第5話 《神威》の能力把握
休み時間になると真っ先に駆け寄ったはずの男子達は軒並み女子たちに押しのけられナキアは取り囲まれて質問攻めにあっている。
騎士校の後期の授業はほとんどなく自習がメインだ。レンは冒険者育成学校の一般入試を受ける受験生。すでに進学先が決まっている連中のように悠長に遊んでいる時間などない。荷物を持って図書館へ向かう。
そう思って気合を入れて望んだわけであるが、クラスが上昇した結果本が自分でもドン引きする程の速さで読めるようになっていた。このクラスというシステムはマジで反則だ。あっという間に、一般入試の参考書を3冊ほど読み終えてしまう。この調子なら筆記試験の合格はそう難しくはないだろう。後は、実地試験の合格とルーカス達の説得だけだ。それが一番の難関と言えば難関であるのだが……。
時間も余った事だし、休憩がてらに今まで迷宮実習のせいでできなかった《神威》の能力の把握をしたい。

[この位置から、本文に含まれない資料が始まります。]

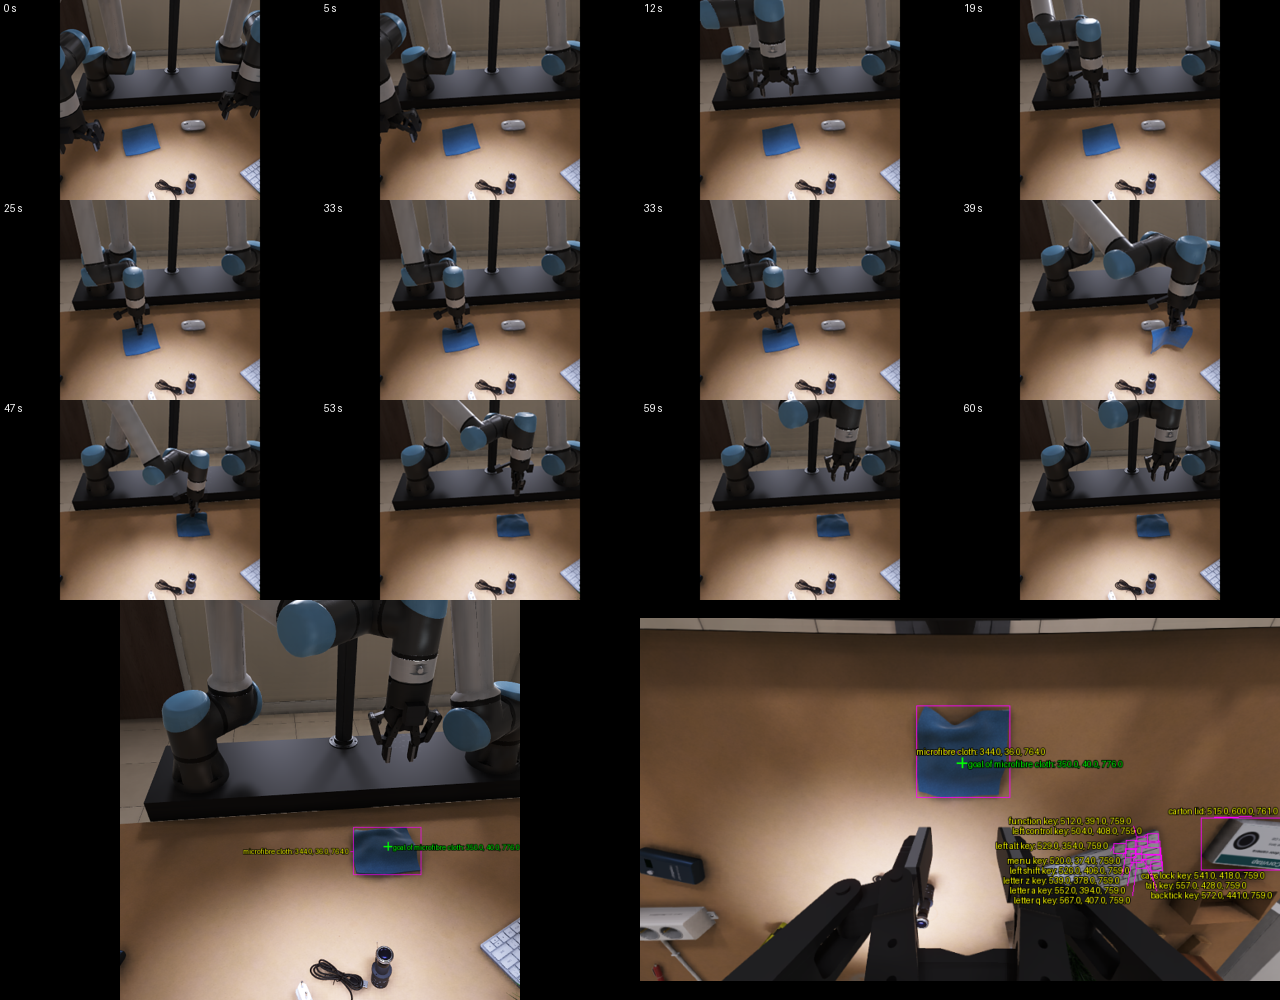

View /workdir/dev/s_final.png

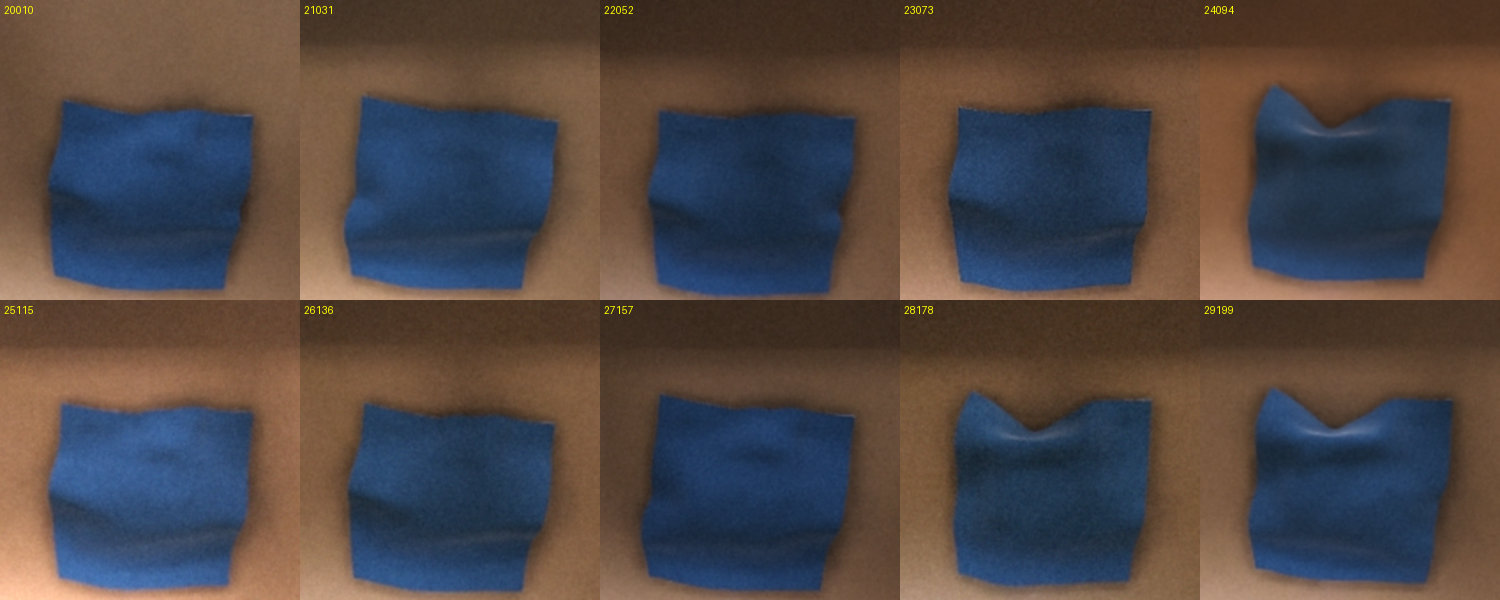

一般入試の実地試験は9年前からその年の試験委員の気分により変化する。試験内容が力押しで何とかなるとは限らないのだ。特に魔法を使えないレンは著しく不利と言える。だからこそ能力値と魔法以外の奇跡である自己の能力を把握し使いこなさないといけない。運よく世界はまだ能力の概念自体を知らない。能力を魔法と見なしてくれるかもしれないのだ。
レンの核となる能力――《神威――神才授受》は触れた者の能力を一定の確率で吸収獲得し、融合する能力だ。触れなければならないのが玉に瑕だが、《天凛》の殺さなければ獲得できなかったときに比べれば雲泥の差だ。
それにこの《神才授受》、迷宮の魔物相手に試したが、発動しても相手の能力が消滅するといった事はなかった。他者に使っても問題はない。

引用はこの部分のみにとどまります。